Again using bioinformatics it was discovered that a single residue could be causing solubility issues so alternative single amino acid changes were exchanged for the residue. Noted Dr. Harding, “One of the swaps ensured the culture no longer expressed proteins that aggregated and the resulting fermentation produced 5 g/L of protein, which was easier to purify.”
This molecular tweaking is being taken to a new level by Edinburgh-based Ingenza, which provides services in synthetic biology, industrial biotechnology, and biologics production. It has developed a DNA construction platform known as inABLE® that uses oligonucleotide-driven gene assembly and other tools that enhance many aspects of recombinant protein synthesis.
“We use inABLE, a combinatorial genetics platform with designed oligonucleotide linkers, to build designer-genes for optimal protein production, making its expression simpler,” said Sam Capewell, Ph.D., senior scientist. “Initially, we divide the protein-coding gene sequence into sections and using these linkers we rejoin the protein in various predetermined combinations using microfluidics. In this way we can auto-assemble alternative combinations to produce a library of thousands of variants of the initial protein.”

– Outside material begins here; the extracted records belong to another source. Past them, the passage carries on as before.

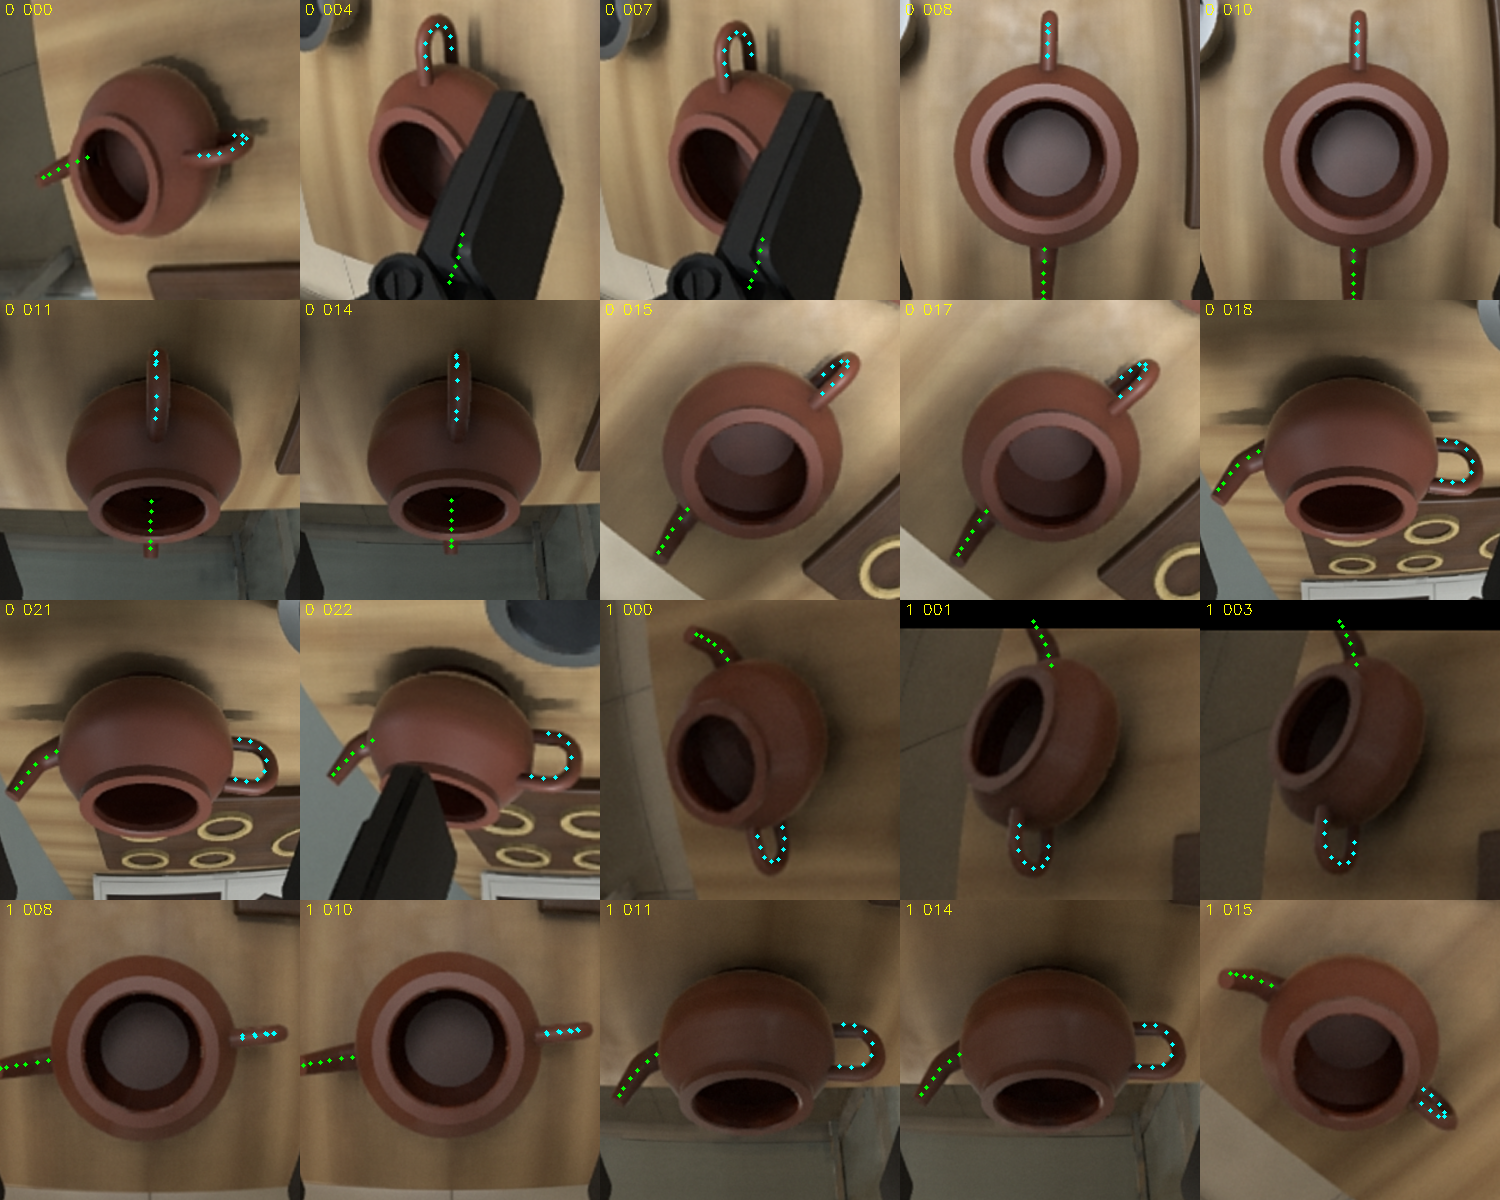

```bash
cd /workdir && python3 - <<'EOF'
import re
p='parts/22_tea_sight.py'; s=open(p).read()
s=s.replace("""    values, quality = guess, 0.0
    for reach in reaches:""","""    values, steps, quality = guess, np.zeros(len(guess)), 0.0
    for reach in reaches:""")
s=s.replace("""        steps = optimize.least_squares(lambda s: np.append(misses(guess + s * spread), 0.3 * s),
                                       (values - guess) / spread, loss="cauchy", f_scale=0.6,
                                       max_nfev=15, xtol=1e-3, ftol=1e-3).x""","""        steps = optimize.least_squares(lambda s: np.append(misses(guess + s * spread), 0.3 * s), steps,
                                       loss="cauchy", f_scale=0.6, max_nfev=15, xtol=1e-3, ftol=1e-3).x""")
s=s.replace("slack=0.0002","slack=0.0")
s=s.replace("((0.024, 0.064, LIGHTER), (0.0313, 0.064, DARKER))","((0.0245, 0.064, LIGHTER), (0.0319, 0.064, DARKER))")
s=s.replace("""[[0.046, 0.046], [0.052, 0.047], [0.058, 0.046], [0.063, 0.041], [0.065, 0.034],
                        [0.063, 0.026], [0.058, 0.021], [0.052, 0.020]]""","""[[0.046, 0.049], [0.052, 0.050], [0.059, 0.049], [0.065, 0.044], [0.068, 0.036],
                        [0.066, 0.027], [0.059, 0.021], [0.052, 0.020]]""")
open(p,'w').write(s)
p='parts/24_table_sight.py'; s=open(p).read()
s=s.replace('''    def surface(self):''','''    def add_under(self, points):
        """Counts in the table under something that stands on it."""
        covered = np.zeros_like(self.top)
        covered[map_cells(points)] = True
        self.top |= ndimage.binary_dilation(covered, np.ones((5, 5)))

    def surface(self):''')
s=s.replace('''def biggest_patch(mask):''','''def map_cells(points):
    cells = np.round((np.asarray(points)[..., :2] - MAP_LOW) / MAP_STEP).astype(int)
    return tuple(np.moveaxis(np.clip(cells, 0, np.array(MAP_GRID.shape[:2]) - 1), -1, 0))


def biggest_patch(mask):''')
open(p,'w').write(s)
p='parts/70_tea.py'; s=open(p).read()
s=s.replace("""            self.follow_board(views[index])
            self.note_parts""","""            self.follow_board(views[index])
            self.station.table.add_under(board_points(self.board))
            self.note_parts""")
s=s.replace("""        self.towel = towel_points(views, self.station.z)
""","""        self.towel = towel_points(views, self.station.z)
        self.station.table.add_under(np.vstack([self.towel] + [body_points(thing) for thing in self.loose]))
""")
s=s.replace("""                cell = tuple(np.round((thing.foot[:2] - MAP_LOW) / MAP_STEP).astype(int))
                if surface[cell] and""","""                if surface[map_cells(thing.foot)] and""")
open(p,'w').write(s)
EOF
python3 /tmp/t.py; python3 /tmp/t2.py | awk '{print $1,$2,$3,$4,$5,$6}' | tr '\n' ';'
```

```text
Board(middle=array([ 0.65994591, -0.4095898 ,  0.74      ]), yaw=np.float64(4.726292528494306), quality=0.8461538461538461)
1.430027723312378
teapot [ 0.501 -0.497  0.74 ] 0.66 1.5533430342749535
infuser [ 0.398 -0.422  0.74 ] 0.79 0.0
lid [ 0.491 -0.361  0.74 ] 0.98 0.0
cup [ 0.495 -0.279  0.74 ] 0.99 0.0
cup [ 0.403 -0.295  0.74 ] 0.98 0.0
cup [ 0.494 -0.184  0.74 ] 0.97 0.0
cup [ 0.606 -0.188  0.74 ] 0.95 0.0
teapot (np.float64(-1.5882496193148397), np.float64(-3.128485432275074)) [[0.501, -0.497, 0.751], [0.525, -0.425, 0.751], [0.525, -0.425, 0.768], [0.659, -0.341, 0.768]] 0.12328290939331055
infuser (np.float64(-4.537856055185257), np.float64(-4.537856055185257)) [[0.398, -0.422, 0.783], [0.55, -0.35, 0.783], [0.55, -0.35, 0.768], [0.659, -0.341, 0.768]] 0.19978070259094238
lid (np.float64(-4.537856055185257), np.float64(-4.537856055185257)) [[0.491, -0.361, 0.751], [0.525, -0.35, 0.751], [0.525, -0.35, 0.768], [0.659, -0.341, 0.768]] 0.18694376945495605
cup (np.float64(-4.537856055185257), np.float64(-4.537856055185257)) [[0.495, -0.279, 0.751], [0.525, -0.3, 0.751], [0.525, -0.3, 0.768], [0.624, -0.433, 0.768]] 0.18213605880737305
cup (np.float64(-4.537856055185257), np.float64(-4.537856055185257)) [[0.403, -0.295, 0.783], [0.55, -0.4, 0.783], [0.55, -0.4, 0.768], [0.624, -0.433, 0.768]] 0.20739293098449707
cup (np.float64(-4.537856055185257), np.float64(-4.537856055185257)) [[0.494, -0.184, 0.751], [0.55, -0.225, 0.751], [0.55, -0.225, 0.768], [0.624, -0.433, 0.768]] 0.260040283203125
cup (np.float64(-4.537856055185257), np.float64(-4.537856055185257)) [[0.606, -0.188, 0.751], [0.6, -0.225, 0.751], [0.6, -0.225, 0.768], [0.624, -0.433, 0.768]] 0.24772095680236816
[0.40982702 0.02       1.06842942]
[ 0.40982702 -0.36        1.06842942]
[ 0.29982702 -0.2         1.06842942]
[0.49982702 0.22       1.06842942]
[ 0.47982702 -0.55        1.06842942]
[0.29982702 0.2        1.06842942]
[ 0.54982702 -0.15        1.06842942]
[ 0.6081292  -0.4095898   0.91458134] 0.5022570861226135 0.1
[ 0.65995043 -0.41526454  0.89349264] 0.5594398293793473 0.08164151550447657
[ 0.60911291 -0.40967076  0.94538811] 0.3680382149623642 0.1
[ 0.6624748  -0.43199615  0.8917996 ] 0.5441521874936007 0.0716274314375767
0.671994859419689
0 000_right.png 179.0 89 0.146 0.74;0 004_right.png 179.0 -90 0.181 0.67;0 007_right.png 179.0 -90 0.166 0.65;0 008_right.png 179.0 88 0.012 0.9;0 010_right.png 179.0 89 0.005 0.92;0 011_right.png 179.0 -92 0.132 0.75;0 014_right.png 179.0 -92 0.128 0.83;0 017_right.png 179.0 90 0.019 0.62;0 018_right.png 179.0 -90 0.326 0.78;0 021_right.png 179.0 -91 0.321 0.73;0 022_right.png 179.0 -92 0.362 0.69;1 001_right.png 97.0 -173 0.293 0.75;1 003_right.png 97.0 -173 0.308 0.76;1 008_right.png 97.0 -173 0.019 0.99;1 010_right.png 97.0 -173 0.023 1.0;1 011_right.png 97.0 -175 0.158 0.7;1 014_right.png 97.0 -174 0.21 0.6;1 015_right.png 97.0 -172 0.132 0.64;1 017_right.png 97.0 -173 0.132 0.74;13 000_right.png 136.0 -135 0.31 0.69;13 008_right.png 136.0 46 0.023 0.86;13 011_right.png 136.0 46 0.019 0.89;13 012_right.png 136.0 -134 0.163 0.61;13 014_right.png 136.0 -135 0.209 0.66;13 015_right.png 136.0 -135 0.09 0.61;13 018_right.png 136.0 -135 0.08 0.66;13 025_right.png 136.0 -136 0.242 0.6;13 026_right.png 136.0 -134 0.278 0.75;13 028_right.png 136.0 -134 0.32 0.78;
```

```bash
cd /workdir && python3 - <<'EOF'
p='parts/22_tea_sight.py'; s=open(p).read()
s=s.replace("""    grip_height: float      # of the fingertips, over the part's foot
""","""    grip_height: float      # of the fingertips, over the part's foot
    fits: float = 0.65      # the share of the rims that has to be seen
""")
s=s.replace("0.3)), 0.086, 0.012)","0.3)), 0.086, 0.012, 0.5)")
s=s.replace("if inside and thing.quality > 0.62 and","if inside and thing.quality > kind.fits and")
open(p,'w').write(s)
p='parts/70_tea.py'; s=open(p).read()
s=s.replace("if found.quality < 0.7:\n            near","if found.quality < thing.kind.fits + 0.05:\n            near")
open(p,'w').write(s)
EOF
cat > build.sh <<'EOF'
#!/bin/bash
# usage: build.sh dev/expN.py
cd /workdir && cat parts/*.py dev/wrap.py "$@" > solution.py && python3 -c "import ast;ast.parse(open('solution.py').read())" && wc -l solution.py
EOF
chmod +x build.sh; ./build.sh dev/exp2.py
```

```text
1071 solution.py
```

Dr. Capewell presented a case study of the application of this technology, where one company had come to Ingenza with a key biologic target expressing truncated proteins resulting from inefficient and incomplete translation of the protein.
Using the inABLE platform, Ingenza scientists constructed a codon-usage variant library of this protein and with a lined gene fusion and colorimetric assay screened through almost 50,000 sequence variants. This led to the identification of efficiently expressed gene fusions, with verified enzyme activity and 50 optimal synthetic gene variant clones were selected for progress into development.
Dr. Capewell presented a second case study in which an academic collaborator had been having difficulty expressing a cyclic peptide that is cytotoxic to drug-resistant tumor cells. This is because the original protein is made in a native marine host and the amount the host could produce was too low to support development and functional characterization of the target molecule.
Again using their inABLE platform, Ingenza scientists combined clusters of cyclic peptide biosynthetic genes/orthologues and constructed E. coli strains that over-produced target cyclic peptides to provide sufficient amounts for pharmaceutical testing.
Commenting on the value of modifying the proteins, Dr. Harding concluded that “Even single amino acid changes in your target molecule can sometimes have a big impact and can mean you can manufacture a promising but difficult molecule that you would previously have abandoned.”
Speakers at the conference all agreed that producing protein-based therapeutics within a commercially viable timeframe can often be challenging. However, each presented how with considered approaches in upstream process development such as in silico analysis, using disposable technology and micro bioreactor models for process optimization, as well as smart protein engineering these issues can be resolved to ensure cost-effective manufacturing.